Zvi Block

Toras HaShem / Young Israel of Valley Village

Zvi Block is senior rabbi of Toras HaShem / Young Israel of Valley Village. He studied at Mirrer Yeshiva in Brooklyn and Jerusalem, has strong Chasidic influences through his father and grandfather, and earned a Master's in Education from Loyola University. In 1977, he established the Aish Hatorah College of Jewish Studies in Los Angeles, the first outreach center of its kind in the Western United States, as the first branch of the now worldwide Aish Hatorah-Jerusalem Outreach Movement. He is active in conversions, and serves as the Secretary for the North Hollywood Beit Din. He is a staunch Zionist, rigorously Halachic, and in the forefront in the battle against Anti-Semitism.

The Conversion Opportunity: Requirements and Acceptance in Halacha and in Israel

This session focuses on the process of conversion in Halacha as per the Code of Jewish Law, the Shulchan Aruch, including (a) acceptance of the candidate, (b) process of learning, (c) procedure of ceremony, and (d) acceptance of the conversion in Los Angeles, the United States, and Israel.

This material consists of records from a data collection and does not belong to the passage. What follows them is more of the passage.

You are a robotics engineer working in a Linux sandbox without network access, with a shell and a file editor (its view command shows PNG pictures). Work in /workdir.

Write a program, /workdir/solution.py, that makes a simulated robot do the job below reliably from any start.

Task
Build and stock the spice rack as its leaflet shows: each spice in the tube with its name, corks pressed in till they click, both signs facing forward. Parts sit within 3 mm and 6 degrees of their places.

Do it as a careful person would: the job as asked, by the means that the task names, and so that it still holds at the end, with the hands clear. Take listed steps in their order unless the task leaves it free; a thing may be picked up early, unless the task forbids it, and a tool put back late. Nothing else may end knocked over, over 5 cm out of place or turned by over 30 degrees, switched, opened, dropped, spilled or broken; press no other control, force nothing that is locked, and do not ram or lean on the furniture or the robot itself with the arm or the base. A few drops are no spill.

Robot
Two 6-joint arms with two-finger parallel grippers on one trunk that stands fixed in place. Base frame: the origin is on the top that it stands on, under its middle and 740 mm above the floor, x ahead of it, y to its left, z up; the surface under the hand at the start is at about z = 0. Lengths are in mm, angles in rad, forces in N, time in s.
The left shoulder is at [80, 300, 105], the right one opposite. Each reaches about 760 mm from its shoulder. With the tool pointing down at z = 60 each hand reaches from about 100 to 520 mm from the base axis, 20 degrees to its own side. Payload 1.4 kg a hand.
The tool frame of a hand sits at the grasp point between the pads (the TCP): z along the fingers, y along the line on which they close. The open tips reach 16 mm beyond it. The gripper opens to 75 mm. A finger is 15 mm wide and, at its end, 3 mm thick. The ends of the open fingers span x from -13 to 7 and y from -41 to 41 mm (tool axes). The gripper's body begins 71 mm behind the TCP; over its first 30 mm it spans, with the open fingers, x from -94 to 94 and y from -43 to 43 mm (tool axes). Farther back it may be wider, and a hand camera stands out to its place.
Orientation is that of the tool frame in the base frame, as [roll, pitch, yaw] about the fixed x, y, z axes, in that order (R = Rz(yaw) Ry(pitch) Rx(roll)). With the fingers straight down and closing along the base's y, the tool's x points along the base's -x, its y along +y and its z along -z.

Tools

Israel Forum: Hot-Button Issues Facing the Zionist Dream

Zvi Block, Ruth Broyde Sharone, Jonathan Jacoby, Kenneth Kaufman, Daryl Temkin

In a lively exchange of ideas and opinions, a distinguished panel discusses some of the most pressing issues facing Israel today and offers insights on how we can discuss and respond to them. The forum highlights varying approaches, to provoke analysis of strong and weak points in the diverse perspectives, and to encourage consideration of ways to reconcile the differences. The format welcomes participation from the audience, challenges people to think beyond their own framework and positions, and aims to provide a model for constructive community discourse. Potential issues to be discussed include land for peace; prisoner swaps; settlement towns, disengagement, and expulsion; balancing ethnic, religious, gender and political rights and tolerance; human rights and social-class disparity; and the religious and secular division.